Citation: Drug Safety, 2015; 38(12):1145-1152
Publisher: Alcohol and Drug Information Service
Issue Date: 2015
ISSN: 0114-5916
1179-1942
Statement of
Responsibility: 
Elizabeth E. Roughead, Nicole L. Pratt
Abstract: Randomized controlled trials always report the dose assessed and usually include a measure of adherence. By comparison, observational studies assessing medication safety often fail to report the dose used and rarely report any measure of adherence to therapy. This limits the ability to control for differences in doses used when undertaking meta-analyses. Non-adherence with therapy is common in the practice setting and varies across countries and settings. Inter-country differences in the registration of medicines may also result in different product strengths being available in different countries.
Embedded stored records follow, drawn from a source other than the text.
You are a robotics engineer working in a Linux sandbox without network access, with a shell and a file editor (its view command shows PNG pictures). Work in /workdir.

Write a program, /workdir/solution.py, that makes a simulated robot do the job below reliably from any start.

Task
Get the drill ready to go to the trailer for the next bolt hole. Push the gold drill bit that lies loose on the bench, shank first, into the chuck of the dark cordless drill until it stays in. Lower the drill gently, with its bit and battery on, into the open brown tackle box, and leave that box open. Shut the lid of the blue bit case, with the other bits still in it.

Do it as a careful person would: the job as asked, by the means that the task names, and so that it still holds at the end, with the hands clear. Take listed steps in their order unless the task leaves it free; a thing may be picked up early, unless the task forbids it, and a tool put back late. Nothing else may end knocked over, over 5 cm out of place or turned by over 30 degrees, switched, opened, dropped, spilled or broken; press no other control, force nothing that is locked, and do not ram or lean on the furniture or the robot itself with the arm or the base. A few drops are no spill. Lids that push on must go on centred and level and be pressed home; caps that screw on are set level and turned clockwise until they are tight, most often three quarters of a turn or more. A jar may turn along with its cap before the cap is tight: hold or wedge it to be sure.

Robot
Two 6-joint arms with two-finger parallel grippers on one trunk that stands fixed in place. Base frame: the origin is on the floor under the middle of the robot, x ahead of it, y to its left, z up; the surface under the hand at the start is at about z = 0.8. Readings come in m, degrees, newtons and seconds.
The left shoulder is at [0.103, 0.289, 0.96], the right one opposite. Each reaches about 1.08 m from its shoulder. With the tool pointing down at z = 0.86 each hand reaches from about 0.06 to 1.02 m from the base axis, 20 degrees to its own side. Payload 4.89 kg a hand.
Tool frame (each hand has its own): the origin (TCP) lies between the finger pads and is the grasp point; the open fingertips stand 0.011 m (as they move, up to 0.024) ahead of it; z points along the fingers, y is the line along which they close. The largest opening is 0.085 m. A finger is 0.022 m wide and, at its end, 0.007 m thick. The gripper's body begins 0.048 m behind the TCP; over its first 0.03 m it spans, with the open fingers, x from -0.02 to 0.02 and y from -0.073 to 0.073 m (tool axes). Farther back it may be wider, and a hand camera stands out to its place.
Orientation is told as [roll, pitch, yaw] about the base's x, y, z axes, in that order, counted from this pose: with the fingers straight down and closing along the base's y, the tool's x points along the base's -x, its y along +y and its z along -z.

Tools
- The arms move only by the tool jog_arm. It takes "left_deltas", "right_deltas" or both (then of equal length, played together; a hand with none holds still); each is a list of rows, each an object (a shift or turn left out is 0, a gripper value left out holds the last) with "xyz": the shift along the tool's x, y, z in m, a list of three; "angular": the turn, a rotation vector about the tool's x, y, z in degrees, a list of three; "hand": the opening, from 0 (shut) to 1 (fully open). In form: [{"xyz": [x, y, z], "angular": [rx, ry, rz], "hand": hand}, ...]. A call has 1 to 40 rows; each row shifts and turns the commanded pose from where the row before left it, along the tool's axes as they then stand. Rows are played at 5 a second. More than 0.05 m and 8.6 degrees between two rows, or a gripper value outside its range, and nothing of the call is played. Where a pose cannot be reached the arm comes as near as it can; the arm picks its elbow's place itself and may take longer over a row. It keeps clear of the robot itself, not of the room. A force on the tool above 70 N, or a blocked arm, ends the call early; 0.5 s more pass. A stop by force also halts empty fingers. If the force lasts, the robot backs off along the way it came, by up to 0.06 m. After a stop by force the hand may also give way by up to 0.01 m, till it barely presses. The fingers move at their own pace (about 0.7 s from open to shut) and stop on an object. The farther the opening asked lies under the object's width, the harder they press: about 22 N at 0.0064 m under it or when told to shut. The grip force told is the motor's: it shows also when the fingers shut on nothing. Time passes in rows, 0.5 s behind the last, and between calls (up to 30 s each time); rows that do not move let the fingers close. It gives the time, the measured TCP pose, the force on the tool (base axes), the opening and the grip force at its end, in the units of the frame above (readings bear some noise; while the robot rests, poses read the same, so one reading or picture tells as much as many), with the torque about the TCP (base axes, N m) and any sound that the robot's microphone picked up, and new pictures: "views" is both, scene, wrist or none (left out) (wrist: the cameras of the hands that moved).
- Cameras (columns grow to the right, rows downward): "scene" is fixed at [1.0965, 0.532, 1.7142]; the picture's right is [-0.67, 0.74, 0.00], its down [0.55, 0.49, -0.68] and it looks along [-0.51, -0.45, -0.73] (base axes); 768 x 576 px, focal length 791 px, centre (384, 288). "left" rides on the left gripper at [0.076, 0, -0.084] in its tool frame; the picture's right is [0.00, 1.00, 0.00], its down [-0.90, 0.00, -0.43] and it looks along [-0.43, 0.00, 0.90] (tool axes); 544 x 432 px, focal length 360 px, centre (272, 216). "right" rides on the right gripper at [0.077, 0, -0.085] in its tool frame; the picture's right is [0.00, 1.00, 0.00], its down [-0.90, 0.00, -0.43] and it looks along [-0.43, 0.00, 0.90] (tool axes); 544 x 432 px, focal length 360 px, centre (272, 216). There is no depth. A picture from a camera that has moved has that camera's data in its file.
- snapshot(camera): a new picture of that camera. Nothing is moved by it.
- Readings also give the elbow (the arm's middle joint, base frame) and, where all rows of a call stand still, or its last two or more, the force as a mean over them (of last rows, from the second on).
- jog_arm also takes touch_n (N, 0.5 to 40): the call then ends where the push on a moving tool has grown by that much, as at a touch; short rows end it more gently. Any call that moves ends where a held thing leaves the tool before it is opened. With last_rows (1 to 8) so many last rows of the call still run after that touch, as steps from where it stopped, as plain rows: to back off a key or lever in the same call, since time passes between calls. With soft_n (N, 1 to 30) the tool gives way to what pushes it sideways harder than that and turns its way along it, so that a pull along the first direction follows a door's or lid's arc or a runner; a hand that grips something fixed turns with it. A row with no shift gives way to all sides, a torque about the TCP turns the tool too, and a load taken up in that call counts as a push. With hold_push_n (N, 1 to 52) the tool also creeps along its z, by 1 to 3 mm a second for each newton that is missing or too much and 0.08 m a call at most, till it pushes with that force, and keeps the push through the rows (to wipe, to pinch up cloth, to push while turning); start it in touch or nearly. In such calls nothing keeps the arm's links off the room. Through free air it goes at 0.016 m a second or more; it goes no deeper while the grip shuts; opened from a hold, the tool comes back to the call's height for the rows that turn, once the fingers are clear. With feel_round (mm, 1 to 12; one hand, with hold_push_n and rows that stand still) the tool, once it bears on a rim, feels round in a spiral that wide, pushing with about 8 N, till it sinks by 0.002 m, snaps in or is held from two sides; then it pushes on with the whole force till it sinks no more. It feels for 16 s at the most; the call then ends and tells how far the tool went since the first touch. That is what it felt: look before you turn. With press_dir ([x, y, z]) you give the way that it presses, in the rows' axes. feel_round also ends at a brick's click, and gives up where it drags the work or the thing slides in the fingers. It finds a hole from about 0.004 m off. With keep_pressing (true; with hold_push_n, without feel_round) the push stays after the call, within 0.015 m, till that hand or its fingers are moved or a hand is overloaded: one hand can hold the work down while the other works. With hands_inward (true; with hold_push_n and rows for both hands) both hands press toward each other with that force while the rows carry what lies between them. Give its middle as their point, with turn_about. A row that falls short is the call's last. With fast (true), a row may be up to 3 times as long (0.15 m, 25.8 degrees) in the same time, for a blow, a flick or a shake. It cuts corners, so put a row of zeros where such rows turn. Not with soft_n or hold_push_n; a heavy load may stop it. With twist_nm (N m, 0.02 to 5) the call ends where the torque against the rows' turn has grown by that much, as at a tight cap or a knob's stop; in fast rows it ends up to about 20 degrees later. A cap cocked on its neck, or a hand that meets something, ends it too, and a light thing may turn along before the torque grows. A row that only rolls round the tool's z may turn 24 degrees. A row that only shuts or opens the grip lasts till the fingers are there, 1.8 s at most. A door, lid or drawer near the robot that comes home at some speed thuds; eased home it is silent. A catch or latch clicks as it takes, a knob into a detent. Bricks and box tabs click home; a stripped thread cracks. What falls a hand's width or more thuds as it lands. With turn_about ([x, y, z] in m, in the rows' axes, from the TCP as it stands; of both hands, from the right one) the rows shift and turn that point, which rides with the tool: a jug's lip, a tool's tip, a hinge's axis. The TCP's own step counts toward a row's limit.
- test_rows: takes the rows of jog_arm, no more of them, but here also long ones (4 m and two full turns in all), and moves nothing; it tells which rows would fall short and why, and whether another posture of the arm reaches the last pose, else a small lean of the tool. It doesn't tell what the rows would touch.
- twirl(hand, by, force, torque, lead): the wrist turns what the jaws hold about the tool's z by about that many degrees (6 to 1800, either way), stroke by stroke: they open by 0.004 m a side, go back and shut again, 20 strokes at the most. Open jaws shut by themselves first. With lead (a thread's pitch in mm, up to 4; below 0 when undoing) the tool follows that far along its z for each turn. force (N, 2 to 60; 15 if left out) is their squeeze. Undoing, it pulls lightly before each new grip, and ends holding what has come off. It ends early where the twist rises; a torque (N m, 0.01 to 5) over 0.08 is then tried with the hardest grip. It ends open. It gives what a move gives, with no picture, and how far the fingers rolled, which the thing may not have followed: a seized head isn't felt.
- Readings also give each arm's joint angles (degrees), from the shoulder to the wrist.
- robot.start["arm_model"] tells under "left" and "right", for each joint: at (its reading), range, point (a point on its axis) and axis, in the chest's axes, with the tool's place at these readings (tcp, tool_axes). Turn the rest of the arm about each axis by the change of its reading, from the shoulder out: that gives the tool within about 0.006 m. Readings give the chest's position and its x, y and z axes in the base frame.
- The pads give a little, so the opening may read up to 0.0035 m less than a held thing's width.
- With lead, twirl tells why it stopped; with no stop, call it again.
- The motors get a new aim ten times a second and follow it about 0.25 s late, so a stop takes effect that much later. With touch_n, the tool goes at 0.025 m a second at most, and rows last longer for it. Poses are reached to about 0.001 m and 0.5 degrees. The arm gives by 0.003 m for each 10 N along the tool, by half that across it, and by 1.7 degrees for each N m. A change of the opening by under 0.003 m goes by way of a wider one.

These two factors combined means that observational studies undertaken for the same medicine in different settings may be assessing the same medicine but in circumstances where quite different dosages are used. Given that many adverse drug effects are dose dependent, differences in dosages used could be a factor explaining differences in risk estimates observed across studies. We argue that dose intensity, which can be defined as a product of the dose prescribed and adherence to the dose prescribed over the course of treatment, should be routinely reported in observational studies of medication safety. We illustrate the issue with the example of dabigatran. The randomized controlled trial evidence underpinning dabigatran's marketing authorization resulted in uncertainty about the appropriate dose for efficacy versus safety. As a result, different dosages of dabigatran were registered in the USA and Europe. The USA registered the 150- and 75-mg dabigatran products, while the 150- and 110-mg dabigatran products were registered in Europe. Among five observational studies subsequently undertaken to resolve the safety question concerning dabigatran and risk of bleeding, only one stratified results by dose. None of the US studies stratified results by the 75-mg dabigatran dose, despite this dose not being assessed in the original trial. None of the five studies reported adherence measures, despite three separate observational studies finding between 25 and 40 % of patients were non-adherent to dabigatran. The STROBE and RECORD statements should consider adding the requirement for reporting measures of dose intensity and its component products to improve observational study reports.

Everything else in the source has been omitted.